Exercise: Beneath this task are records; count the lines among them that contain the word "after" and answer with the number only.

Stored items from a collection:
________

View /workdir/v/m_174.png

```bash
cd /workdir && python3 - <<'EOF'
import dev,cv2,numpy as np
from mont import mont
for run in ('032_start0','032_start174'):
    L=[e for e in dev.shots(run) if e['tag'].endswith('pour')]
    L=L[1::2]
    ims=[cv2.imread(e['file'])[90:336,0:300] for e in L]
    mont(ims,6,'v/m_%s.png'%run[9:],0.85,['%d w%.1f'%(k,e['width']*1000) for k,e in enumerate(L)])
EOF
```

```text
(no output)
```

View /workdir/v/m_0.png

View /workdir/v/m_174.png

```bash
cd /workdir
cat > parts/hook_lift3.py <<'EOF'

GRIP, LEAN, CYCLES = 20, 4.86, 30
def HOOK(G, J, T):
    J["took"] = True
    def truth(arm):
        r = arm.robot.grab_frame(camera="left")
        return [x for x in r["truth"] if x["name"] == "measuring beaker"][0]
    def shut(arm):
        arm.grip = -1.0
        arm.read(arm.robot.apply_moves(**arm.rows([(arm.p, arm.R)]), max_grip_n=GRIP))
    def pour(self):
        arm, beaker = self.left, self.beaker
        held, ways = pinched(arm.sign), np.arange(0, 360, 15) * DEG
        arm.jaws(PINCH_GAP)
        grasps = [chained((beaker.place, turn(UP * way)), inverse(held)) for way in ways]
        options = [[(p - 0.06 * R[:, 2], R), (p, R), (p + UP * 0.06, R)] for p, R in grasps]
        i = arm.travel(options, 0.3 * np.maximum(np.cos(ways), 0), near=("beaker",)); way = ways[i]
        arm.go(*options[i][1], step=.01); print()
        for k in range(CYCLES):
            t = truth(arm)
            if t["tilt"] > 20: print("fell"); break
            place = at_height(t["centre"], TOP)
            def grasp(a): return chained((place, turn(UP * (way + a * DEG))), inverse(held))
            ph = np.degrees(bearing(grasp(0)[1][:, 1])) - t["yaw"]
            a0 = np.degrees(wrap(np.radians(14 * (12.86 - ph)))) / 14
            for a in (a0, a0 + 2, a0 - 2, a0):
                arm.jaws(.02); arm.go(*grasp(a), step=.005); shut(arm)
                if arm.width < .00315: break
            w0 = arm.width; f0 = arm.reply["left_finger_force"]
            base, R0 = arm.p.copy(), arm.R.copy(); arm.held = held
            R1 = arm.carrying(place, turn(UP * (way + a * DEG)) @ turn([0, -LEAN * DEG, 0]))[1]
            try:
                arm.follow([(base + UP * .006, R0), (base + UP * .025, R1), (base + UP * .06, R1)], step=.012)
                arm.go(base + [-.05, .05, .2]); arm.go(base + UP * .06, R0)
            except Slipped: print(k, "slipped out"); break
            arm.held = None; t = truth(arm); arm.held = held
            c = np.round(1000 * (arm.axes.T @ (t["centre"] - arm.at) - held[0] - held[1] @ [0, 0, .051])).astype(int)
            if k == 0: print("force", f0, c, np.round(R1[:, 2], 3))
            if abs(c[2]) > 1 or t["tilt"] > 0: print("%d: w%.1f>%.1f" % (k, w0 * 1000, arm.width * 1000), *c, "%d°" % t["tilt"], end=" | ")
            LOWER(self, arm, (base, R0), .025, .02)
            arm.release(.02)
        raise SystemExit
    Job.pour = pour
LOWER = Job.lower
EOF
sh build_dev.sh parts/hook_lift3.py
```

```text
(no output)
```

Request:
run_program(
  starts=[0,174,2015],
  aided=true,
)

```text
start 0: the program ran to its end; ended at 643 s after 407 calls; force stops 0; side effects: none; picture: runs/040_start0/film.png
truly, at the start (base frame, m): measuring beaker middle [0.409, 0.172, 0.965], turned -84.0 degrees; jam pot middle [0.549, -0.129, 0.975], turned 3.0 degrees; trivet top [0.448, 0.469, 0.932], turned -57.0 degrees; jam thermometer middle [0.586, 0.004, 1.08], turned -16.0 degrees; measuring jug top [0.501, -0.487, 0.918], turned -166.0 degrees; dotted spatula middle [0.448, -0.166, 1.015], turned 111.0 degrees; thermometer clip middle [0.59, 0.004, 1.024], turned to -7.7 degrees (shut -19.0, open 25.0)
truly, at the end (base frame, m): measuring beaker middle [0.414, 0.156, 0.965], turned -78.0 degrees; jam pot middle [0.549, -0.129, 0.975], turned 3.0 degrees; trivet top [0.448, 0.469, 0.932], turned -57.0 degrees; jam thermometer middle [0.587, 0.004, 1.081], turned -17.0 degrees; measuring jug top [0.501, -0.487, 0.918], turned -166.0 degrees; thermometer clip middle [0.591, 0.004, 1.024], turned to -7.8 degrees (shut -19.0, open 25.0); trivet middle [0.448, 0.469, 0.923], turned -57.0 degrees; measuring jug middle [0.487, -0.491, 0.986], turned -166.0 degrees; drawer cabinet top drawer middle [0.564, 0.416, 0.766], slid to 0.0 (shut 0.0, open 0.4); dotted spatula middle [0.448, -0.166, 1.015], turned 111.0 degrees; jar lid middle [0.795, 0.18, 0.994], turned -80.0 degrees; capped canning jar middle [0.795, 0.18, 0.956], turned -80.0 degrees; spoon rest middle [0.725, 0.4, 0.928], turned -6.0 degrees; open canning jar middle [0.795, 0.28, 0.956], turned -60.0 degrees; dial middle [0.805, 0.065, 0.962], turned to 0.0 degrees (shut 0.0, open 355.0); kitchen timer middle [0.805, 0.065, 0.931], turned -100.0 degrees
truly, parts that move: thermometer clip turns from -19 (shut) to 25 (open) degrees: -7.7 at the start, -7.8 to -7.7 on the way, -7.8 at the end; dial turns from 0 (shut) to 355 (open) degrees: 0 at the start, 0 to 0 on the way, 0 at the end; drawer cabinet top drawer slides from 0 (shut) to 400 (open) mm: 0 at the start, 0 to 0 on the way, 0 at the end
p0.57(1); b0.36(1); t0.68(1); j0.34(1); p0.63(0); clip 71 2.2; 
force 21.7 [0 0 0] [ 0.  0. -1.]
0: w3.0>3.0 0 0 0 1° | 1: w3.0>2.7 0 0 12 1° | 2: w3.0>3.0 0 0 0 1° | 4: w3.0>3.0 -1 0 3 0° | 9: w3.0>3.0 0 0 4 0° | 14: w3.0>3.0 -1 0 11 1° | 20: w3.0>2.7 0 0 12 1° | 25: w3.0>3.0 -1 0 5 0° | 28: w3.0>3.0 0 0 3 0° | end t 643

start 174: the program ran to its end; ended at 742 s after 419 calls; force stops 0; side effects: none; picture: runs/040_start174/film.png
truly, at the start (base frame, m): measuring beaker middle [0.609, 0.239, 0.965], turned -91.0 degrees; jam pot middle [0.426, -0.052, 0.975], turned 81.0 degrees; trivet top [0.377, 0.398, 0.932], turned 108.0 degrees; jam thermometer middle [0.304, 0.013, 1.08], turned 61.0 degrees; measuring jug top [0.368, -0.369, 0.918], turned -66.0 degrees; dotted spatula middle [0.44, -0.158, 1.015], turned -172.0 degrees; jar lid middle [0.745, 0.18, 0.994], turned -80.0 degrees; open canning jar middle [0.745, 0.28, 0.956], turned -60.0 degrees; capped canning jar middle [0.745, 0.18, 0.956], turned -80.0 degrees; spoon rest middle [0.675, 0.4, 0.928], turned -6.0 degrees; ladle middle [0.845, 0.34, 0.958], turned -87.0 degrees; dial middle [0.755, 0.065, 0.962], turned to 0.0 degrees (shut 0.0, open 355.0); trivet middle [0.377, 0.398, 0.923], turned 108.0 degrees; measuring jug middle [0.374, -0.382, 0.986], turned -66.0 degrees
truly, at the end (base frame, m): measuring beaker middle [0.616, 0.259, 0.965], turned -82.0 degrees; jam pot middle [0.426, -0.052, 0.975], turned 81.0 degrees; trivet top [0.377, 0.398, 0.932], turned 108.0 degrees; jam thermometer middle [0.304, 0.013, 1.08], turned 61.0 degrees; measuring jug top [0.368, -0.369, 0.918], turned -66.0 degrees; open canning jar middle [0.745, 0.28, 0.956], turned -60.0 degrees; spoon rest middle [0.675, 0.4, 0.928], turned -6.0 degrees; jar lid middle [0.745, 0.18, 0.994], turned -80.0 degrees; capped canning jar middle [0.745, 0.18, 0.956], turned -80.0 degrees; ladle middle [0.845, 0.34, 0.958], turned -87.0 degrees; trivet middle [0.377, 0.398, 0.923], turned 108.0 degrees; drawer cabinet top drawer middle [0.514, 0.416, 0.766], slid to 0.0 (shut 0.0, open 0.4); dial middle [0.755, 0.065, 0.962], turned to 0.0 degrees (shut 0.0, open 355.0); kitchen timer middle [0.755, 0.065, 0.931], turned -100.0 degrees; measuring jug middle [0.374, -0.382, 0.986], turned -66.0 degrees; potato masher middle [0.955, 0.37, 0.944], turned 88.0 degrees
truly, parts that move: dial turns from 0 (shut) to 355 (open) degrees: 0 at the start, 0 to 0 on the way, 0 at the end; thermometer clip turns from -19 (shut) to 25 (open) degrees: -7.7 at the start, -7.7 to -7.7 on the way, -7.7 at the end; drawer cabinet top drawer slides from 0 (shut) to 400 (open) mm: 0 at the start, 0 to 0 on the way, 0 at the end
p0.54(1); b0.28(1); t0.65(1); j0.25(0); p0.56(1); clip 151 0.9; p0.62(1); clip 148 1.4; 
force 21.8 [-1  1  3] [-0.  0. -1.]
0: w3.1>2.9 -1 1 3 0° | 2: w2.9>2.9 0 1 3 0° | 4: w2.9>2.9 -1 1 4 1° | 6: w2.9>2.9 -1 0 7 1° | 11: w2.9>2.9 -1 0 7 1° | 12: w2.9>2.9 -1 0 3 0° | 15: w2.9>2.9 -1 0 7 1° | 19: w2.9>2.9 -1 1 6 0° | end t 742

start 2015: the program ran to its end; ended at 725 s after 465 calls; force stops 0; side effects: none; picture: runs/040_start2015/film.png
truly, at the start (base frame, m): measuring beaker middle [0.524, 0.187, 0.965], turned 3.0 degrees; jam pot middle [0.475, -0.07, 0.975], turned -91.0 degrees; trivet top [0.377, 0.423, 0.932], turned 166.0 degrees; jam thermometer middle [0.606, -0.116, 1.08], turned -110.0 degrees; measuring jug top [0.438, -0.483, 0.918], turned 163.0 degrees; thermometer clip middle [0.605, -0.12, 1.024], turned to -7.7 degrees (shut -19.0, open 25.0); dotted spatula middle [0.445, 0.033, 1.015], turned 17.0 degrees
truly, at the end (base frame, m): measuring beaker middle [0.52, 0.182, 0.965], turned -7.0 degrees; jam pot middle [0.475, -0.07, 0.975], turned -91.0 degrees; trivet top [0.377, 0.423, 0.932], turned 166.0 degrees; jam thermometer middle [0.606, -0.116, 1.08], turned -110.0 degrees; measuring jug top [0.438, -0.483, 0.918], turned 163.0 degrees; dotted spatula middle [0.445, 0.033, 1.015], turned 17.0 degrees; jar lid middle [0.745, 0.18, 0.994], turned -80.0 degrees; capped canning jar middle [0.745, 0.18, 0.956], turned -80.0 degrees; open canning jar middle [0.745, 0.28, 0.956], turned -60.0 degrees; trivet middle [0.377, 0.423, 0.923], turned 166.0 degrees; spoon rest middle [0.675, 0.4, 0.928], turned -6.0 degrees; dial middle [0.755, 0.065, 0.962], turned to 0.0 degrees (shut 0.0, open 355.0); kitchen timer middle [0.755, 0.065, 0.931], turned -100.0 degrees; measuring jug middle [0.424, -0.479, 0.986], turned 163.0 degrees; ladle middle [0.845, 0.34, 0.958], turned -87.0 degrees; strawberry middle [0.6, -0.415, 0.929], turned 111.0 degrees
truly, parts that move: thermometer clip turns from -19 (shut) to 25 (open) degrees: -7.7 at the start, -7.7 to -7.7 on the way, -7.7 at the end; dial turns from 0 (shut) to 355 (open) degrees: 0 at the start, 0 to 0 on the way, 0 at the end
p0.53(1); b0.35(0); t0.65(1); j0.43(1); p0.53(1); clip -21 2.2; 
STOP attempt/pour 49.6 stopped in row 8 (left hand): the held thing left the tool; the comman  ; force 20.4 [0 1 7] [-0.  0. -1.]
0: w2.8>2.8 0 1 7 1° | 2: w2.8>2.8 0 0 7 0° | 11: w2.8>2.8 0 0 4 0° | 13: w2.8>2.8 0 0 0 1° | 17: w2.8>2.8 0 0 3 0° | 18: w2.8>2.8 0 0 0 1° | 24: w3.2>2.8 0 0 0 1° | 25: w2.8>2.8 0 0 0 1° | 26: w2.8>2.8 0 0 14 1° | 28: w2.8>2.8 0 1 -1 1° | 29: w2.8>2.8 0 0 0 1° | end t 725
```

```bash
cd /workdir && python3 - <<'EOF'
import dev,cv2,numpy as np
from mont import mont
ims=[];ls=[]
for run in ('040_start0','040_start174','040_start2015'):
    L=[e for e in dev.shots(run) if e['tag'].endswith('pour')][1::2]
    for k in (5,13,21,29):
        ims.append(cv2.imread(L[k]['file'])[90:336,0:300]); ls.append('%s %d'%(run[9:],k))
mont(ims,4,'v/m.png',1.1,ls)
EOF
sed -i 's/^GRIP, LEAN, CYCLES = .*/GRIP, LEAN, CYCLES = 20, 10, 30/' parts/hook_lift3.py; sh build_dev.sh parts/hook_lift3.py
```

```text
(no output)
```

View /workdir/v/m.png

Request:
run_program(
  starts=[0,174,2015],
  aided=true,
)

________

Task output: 3